MAY 7--After a four-month investigation, London police today cleared Pete Townshend of kiddie porn charges. But the rock star will still spend five years on a U.K. register of sex offenders because the co-founder of The Who visited a web site containing child porn images.

Townshend was nabbed in January on suspicion of possessing indecent images of children, though no such photos were found following a search of his home and computer. At the time of his arrest, Townshend admitted using his credit card to visit a web site offering child porn, but told cops he was just conducting research.

Along with placement on the sex offender registry, the performer had to submit a DNA sample to police and have his fingerprints and mug shot taken.

As part of his "research project," Townshend drafted this six-page treatise on the easy availability of child pornography on the Internet.
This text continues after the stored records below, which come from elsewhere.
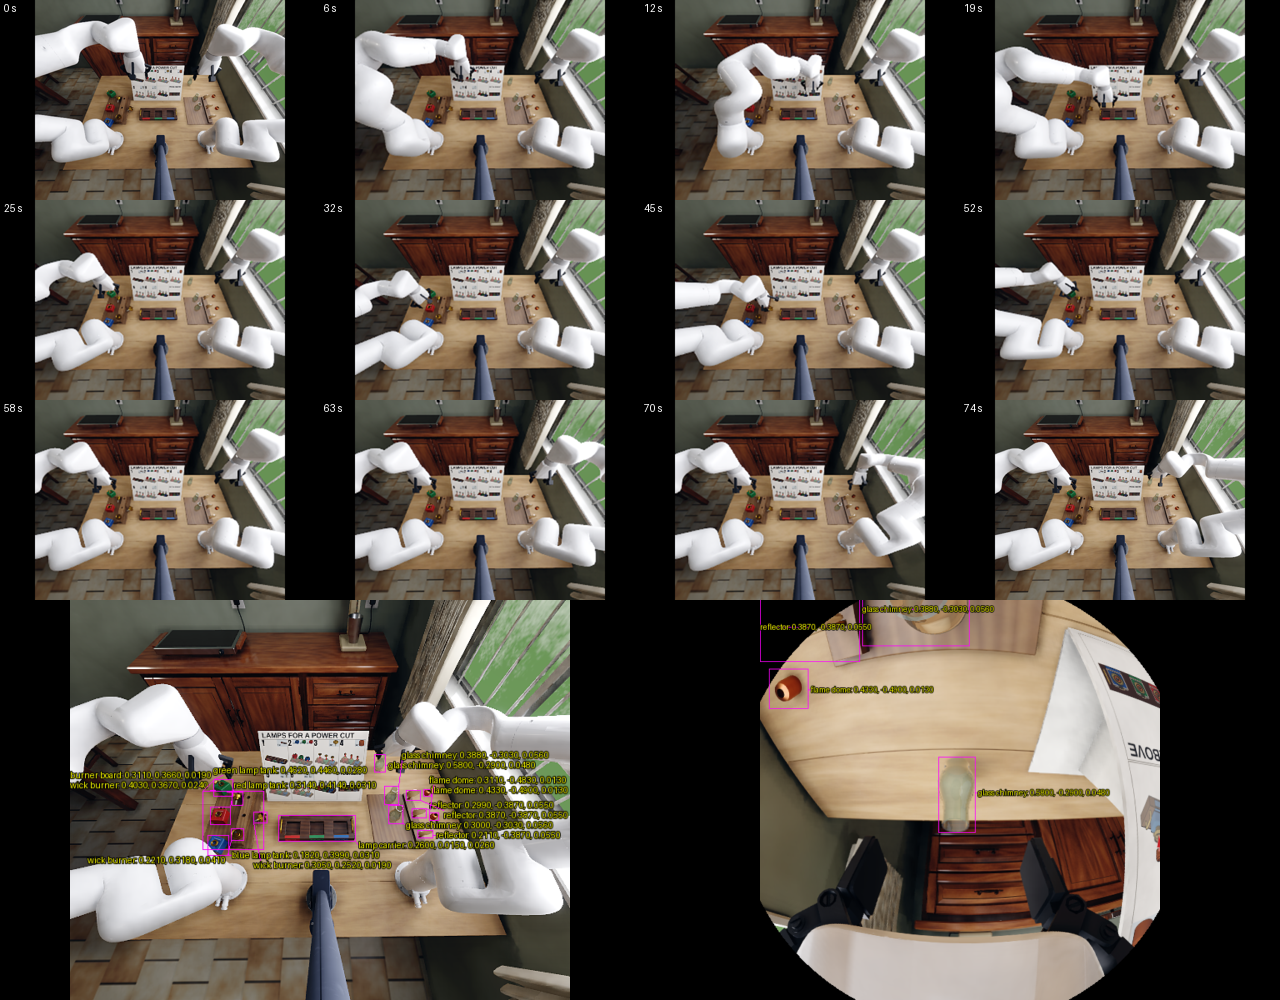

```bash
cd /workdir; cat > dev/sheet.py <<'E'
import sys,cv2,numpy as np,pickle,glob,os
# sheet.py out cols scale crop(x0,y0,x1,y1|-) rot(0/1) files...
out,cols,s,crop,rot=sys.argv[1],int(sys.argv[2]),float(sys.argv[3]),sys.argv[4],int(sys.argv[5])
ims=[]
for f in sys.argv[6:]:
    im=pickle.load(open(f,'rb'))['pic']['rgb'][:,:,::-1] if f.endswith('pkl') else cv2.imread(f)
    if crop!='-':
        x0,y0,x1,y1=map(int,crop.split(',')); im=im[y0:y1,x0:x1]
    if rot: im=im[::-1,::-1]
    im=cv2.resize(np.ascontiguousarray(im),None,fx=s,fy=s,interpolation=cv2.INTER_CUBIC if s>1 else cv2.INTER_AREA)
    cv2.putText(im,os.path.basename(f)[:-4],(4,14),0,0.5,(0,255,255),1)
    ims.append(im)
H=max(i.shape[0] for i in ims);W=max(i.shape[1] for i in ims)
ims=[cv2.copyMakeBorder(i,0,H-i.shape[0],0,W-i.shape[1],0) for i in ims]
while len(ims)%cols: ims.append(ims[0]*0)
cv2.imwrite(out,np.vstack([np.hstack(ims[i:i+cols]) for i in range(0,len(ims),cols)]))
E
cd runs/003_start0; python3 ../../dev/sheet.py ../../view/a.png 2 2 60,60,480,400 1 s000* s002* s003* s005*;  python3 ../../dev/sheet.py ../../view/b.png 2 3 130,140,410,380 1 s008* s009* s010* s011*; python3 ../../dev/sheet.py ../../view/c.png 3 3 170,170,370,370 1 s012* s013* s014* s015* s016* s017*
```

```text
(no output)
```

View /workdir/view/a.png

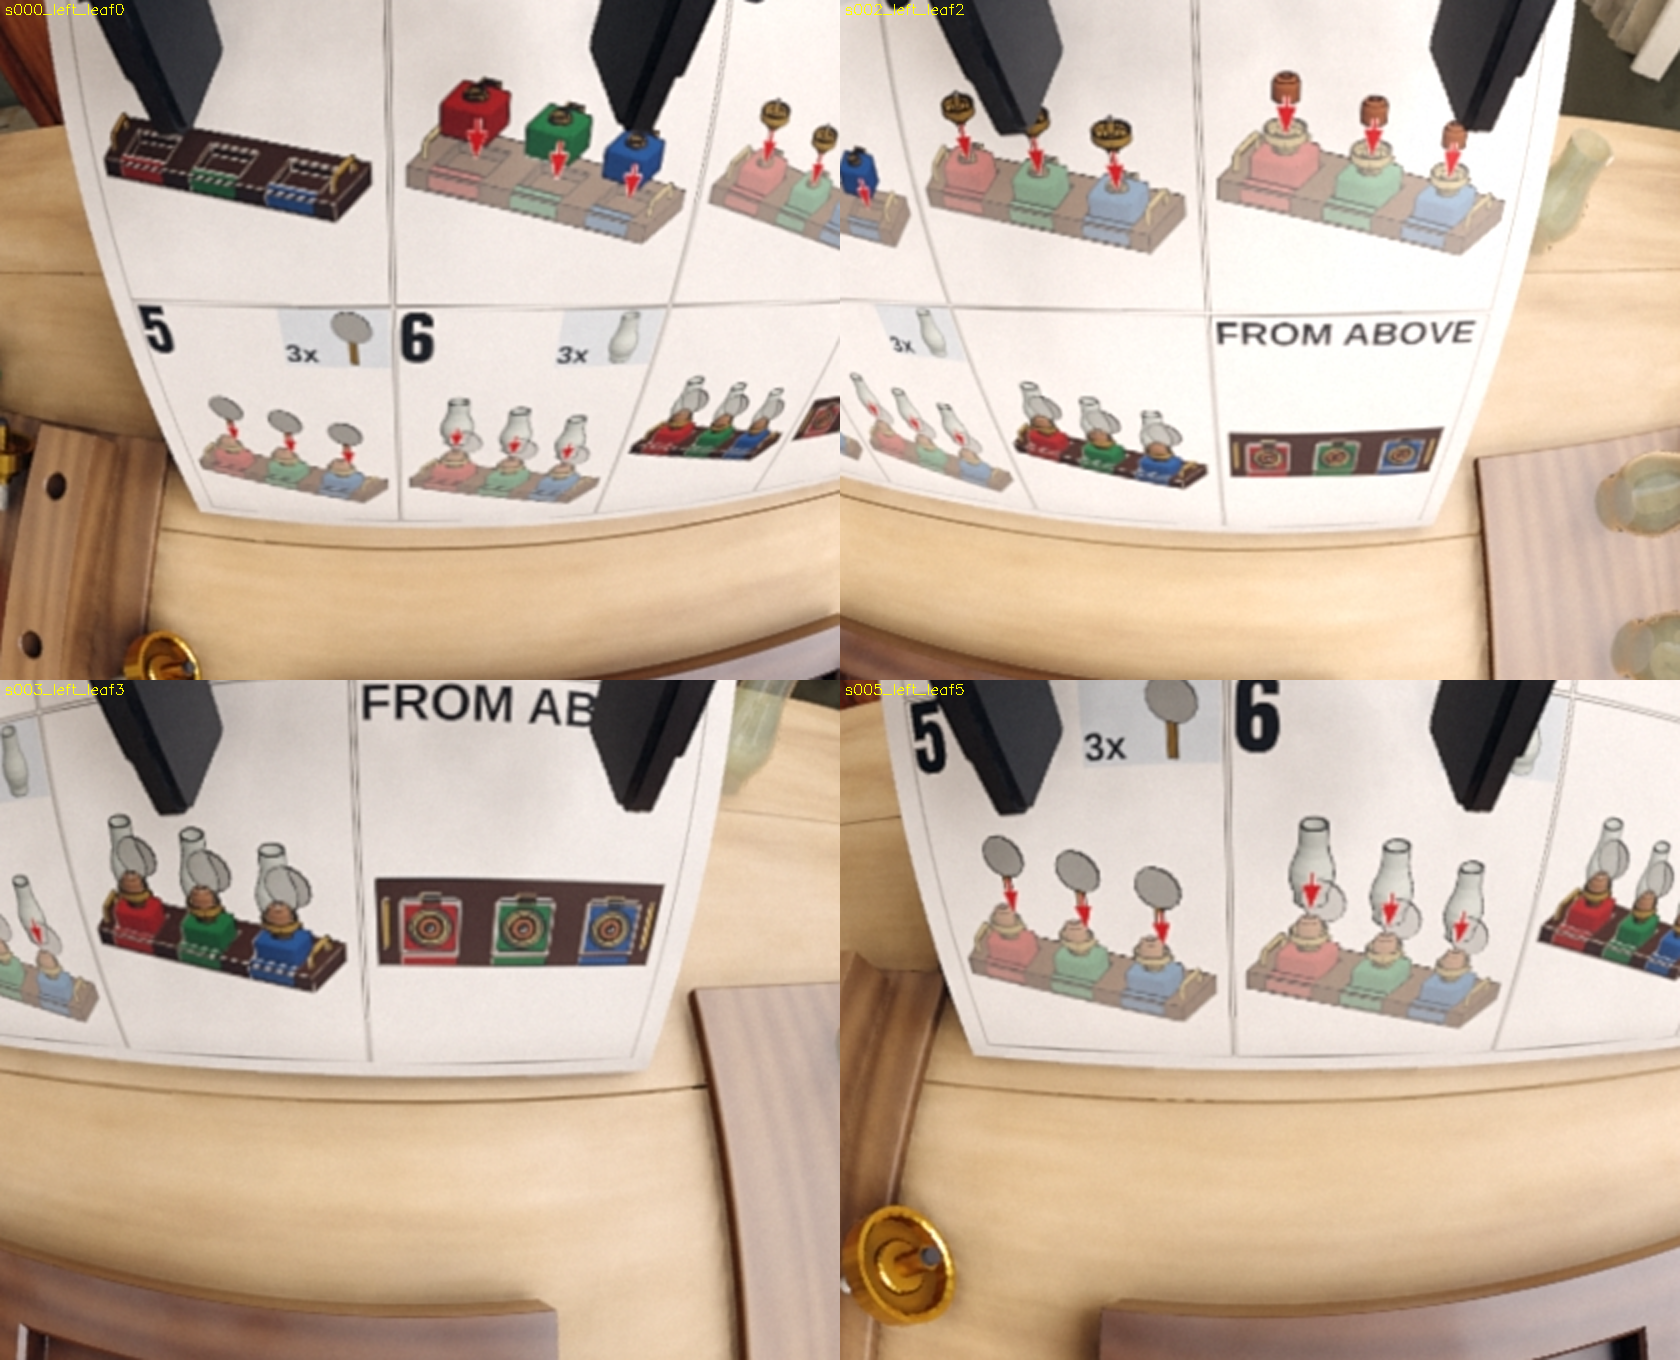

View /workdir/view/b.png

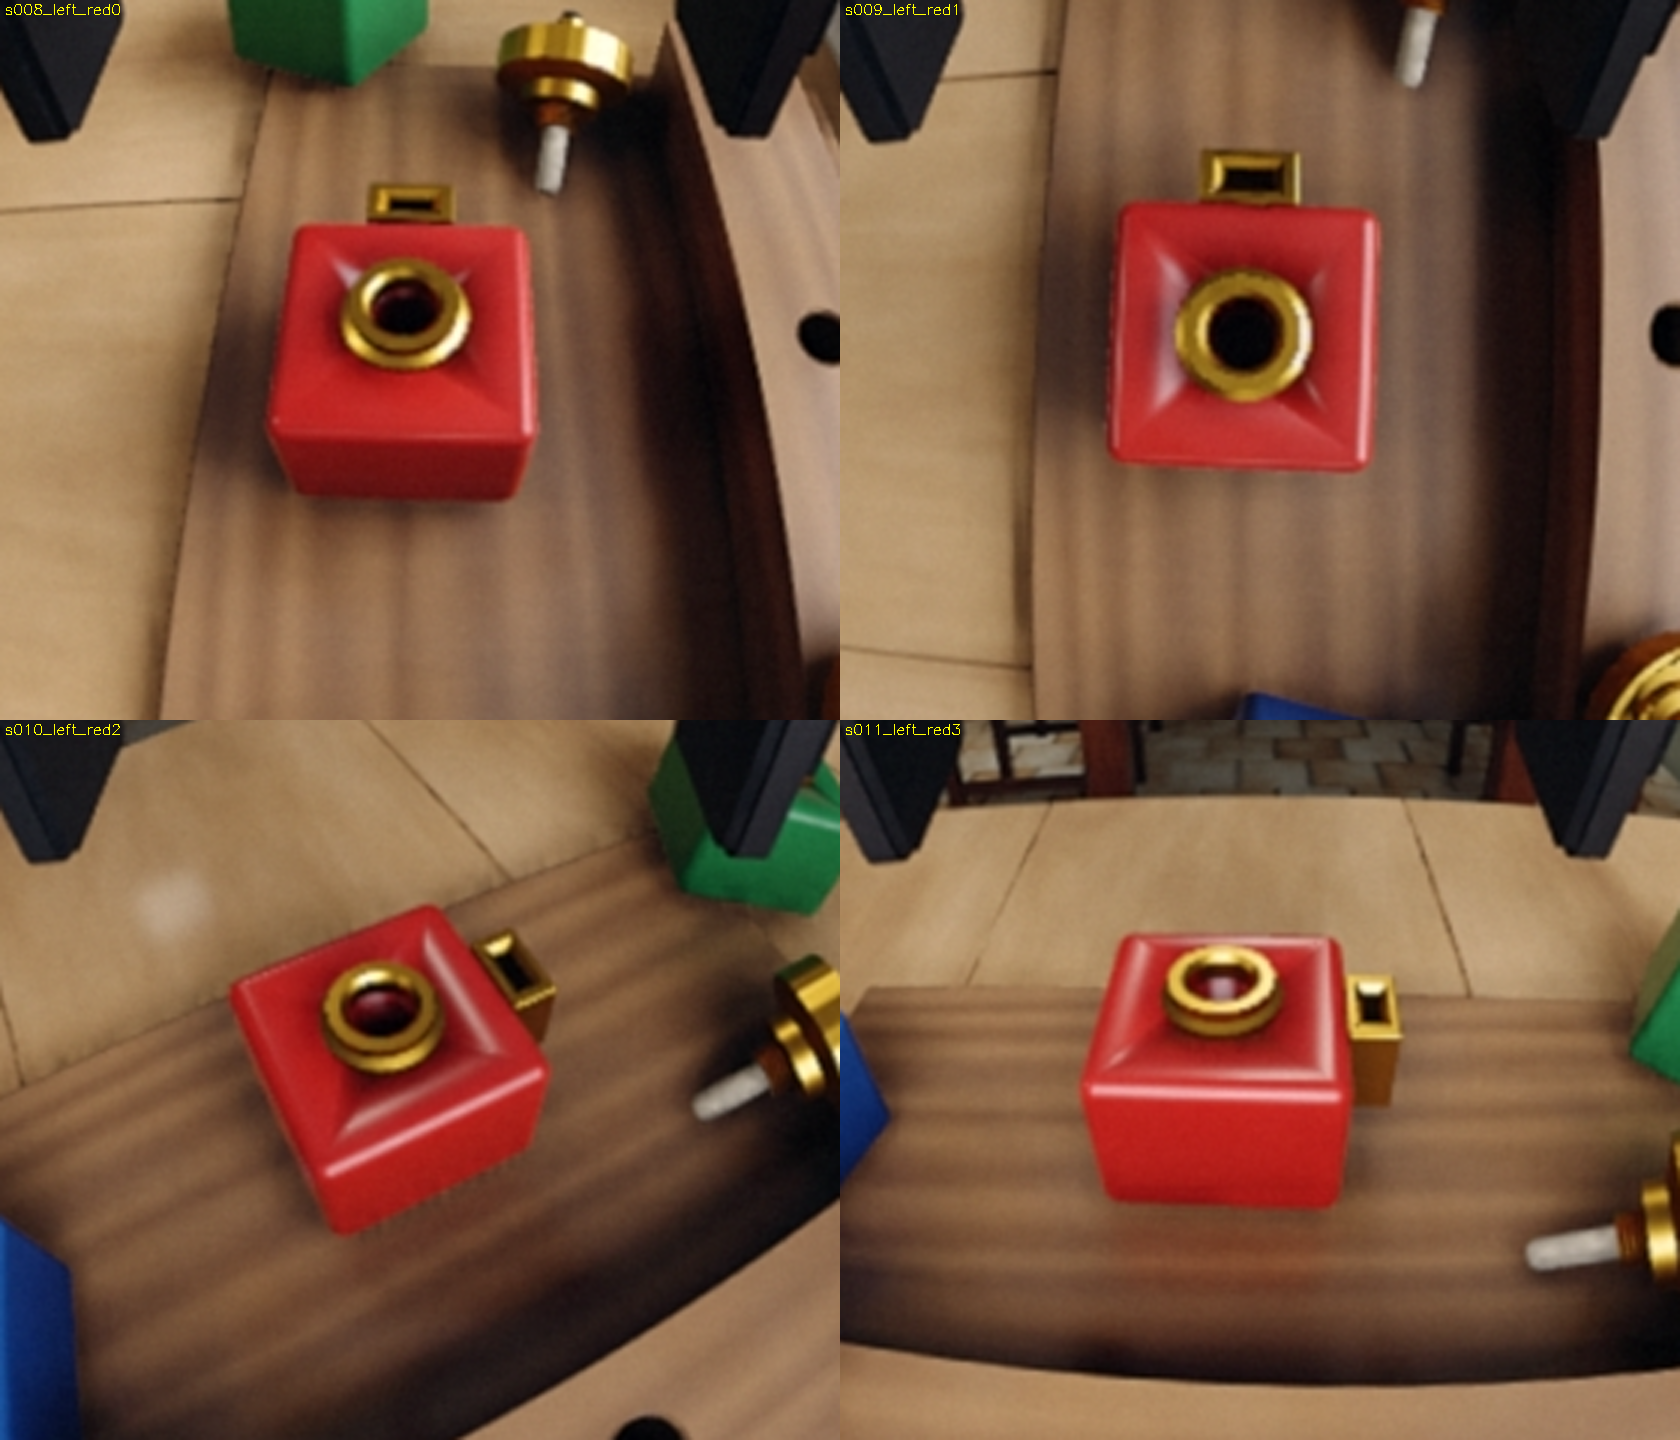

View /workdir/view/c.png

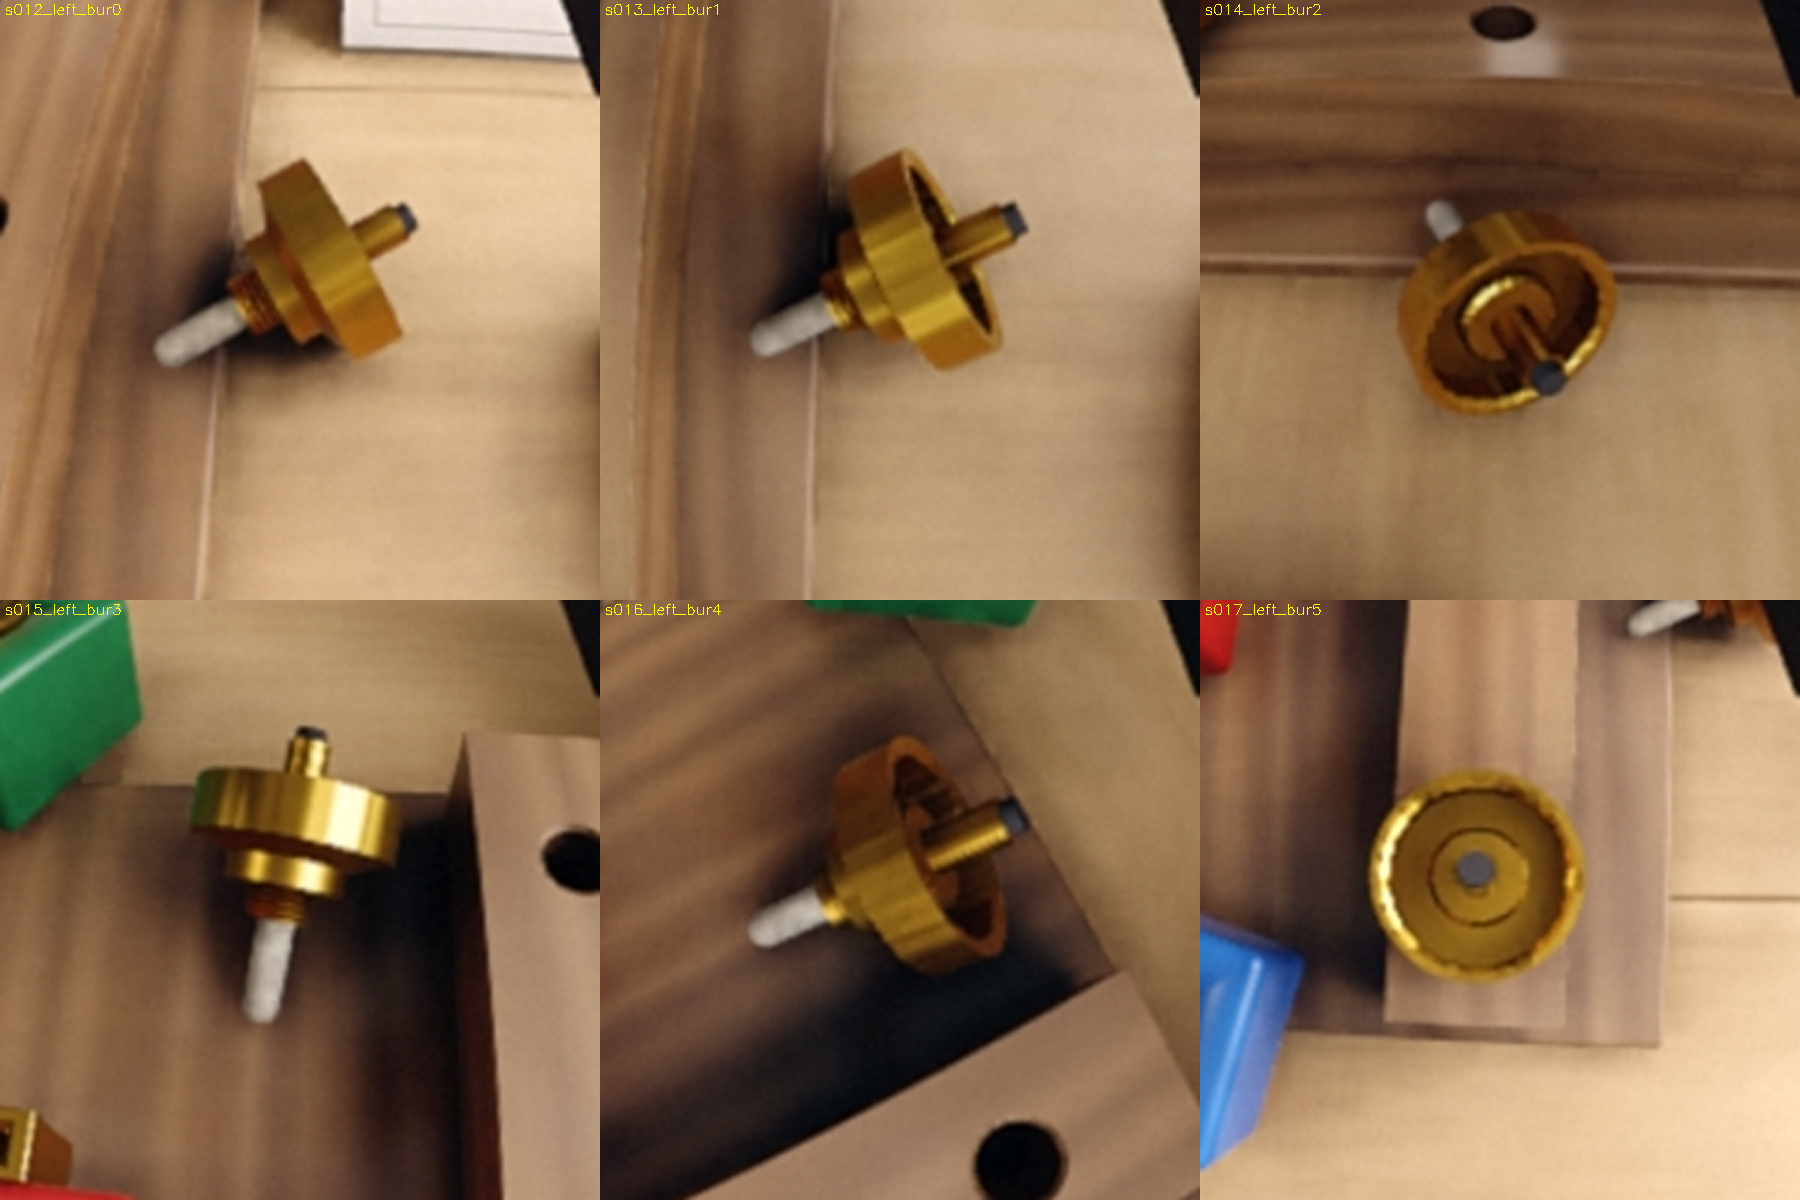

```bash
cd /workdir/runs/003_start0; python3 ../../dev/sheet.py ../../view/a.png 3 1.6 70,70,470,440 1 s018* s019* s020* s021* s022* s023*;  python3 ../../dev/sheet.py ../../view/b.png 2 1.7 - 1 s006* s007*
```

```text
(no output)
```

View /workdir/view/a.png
So easy, in fact, that Townshend, 57, wrote that he accidentally discovered a photo of a two-year-old boy being raped when he typed the words "Russia," "orphanages," and "boys" into a search engine.

Townshend claimed that he reached for his telephone and "intended to call the police and take them through the process I had stumbled upon--and bring the pornographers involved to [jail]," but that he decided not to contact authorities after discussing the issue with an attorney.

Townshend's paper, which he once posted on his official web site, also notes that the "pathway to 'free' paedophilic imagery is--as it were--laid out like a free line of cocaine at a decadent cocktail party: only the strong willed or terminally uncurious can resist."

In the January 2002 porn treatise, Townshend notes that since 1997 he has been working on "some kind of document" relating to Internet porn, but that he feared being arrested by police who were on a "witch hunt" to catch anyone who visited illicit web pages: "Those vigilantes who research these pathways open themselves up to internet 'snoops.'" (6 pages)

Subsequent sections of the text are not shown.